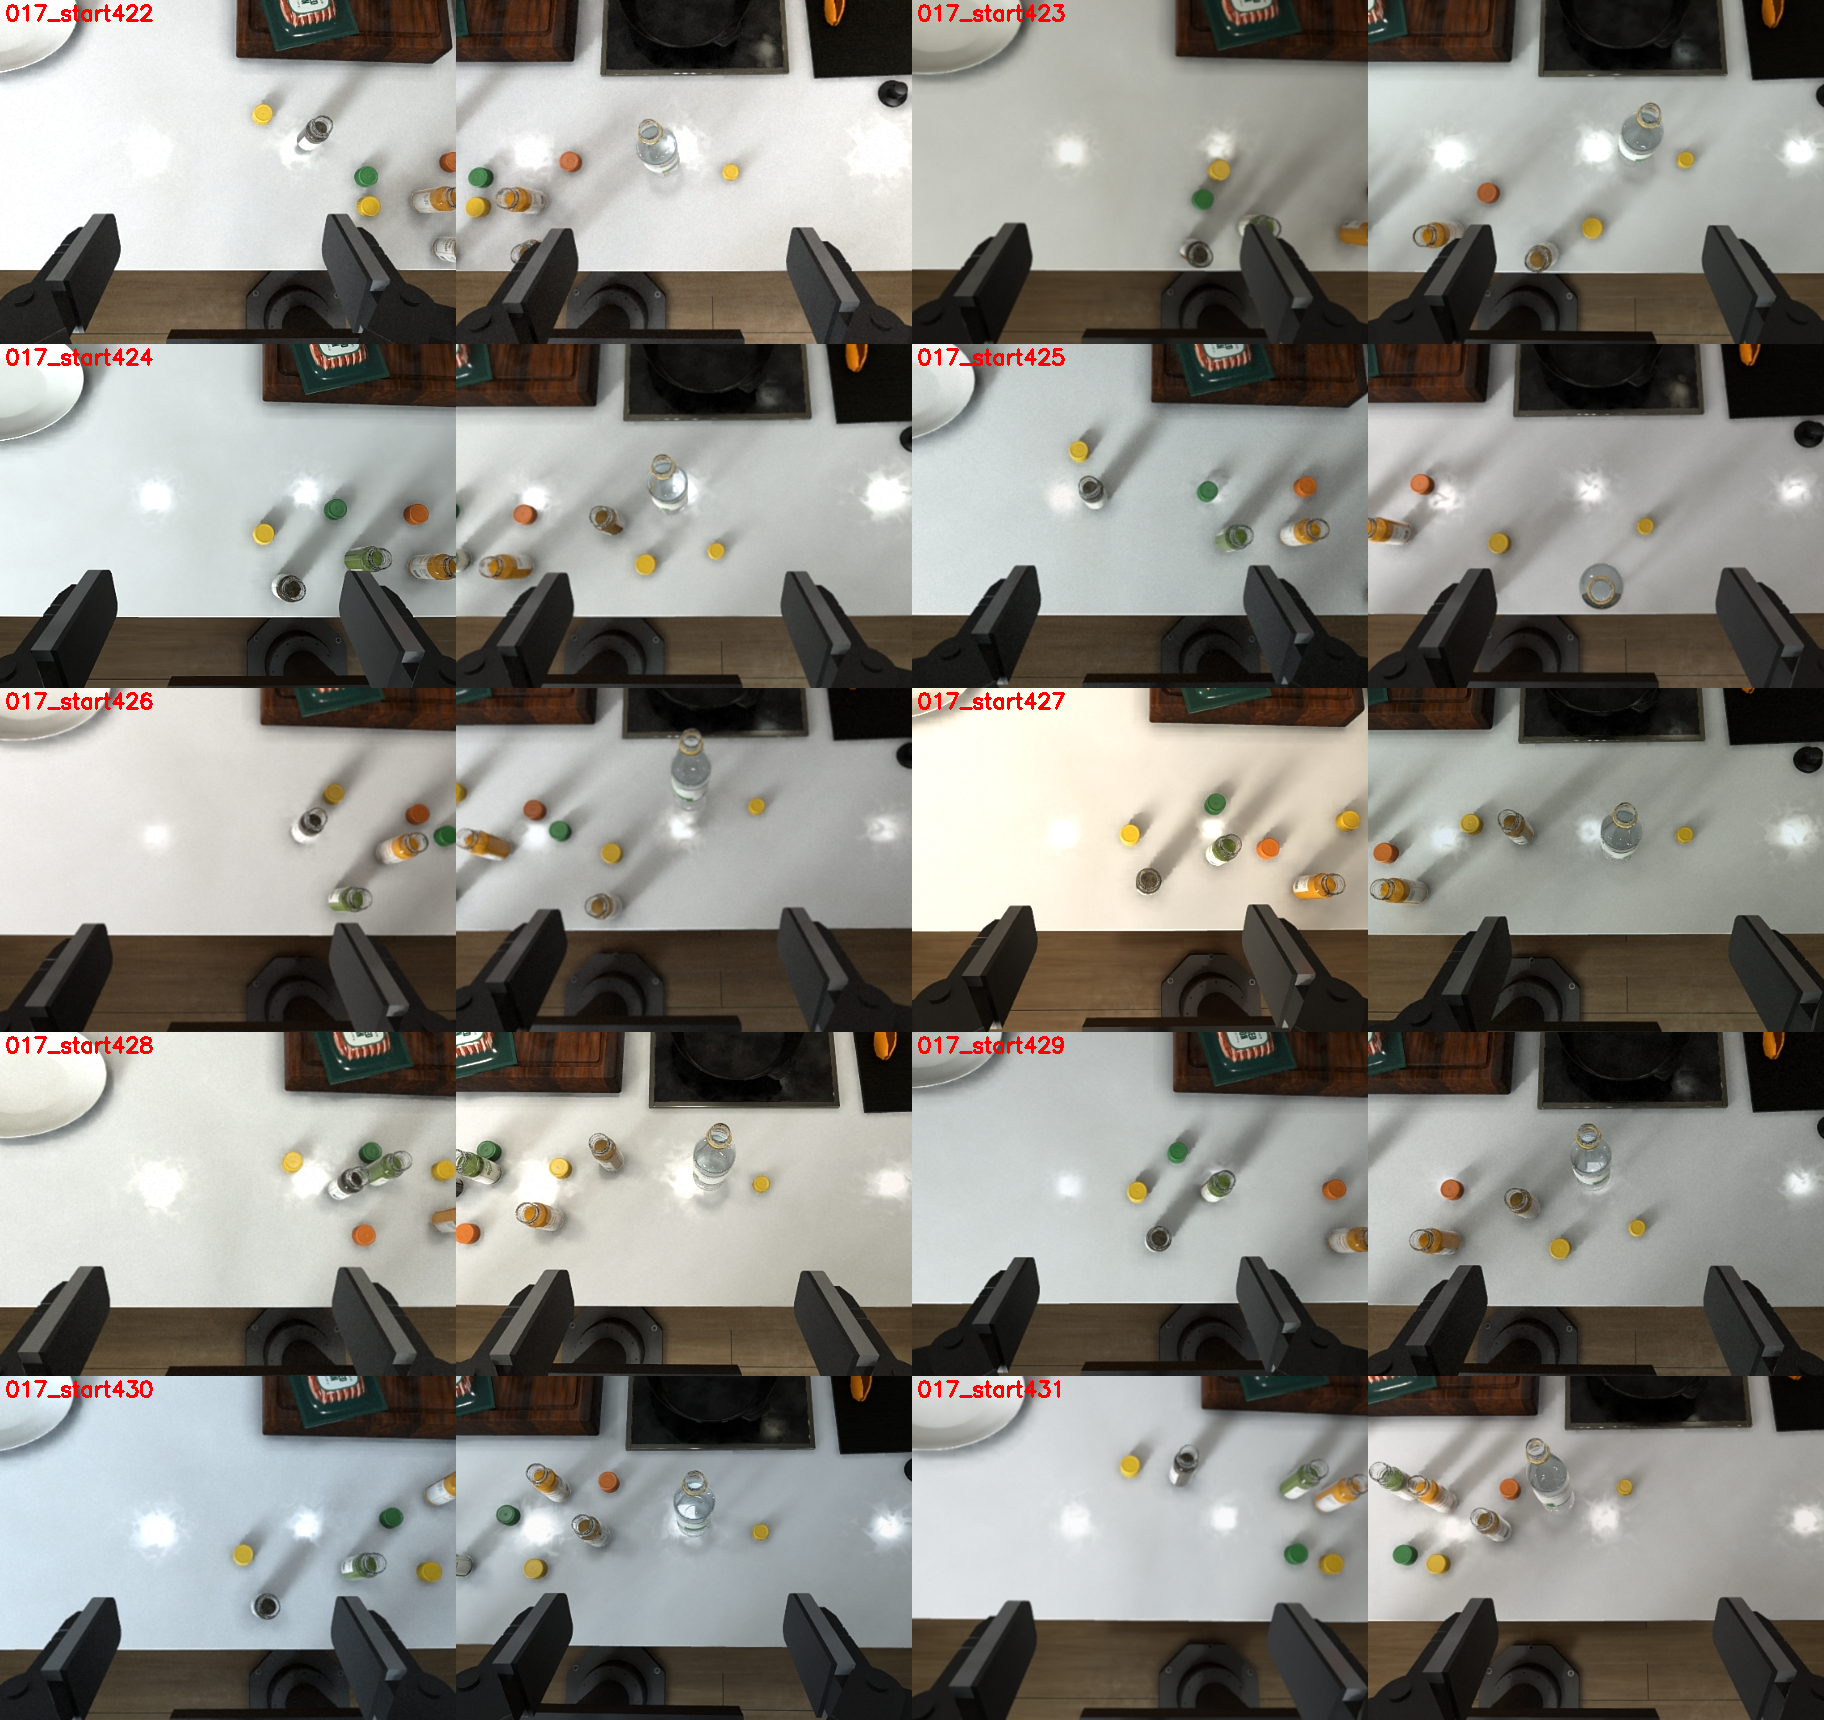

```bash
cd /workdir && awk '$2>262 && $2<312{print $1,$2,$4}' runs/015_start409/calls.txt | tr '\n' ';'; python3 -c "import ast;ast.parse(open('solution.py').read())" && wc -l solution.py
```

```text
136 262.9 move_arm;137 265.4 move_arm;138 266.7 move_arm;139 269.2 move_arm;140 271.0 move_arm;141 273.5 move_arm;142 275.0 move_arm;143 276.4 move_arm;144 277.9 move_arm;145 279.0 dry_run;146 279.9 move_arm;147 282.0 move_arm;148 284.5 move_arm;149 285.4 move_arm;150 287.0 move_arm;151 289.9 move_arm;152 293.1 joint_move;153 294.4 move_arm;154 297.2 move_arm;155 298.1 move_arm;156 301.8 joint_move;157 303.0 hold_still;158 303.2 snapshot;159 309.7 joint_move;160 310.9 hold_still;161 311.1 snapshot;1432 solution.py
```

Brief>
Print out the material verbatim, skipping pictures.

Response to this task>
```bash
cd /workdir && awk '$2>262 && $2<312{print $1,$2,$4}' runs/015_start409/calls.txt | tr '\n' ';'; python3 -c "import ast;ast.parse(open('solution.py').read())" && wc -l solution.py
```

```text
136 262.9 move_arm;137 265.4 move_arm;138 266.7 move_arm;139 269.2 move_arm;140 271.0 move_arm;141 273.5 move_arm;142 275.0 move_arm;143 276.4 move_arm;144 277.9 move_arm;145 279.0 dry_run;146 279.9 move_arm;147 282.0 move_arm;148 284.5 move_arm;149 285.4 move_arm;150 287.0 move_arm;151 289.9 move_arm;152 293.1 joint_move;153 294.4 move_arm;154 297.2 move_arm;155 298.1 move_arm;156 301.8 joint_move;157 303.0 hold_still;158 303.2 snapshot;159 309.7 joint_move;160 310.9 hold_still;161 311.1 snapshot;1432 solution.py
```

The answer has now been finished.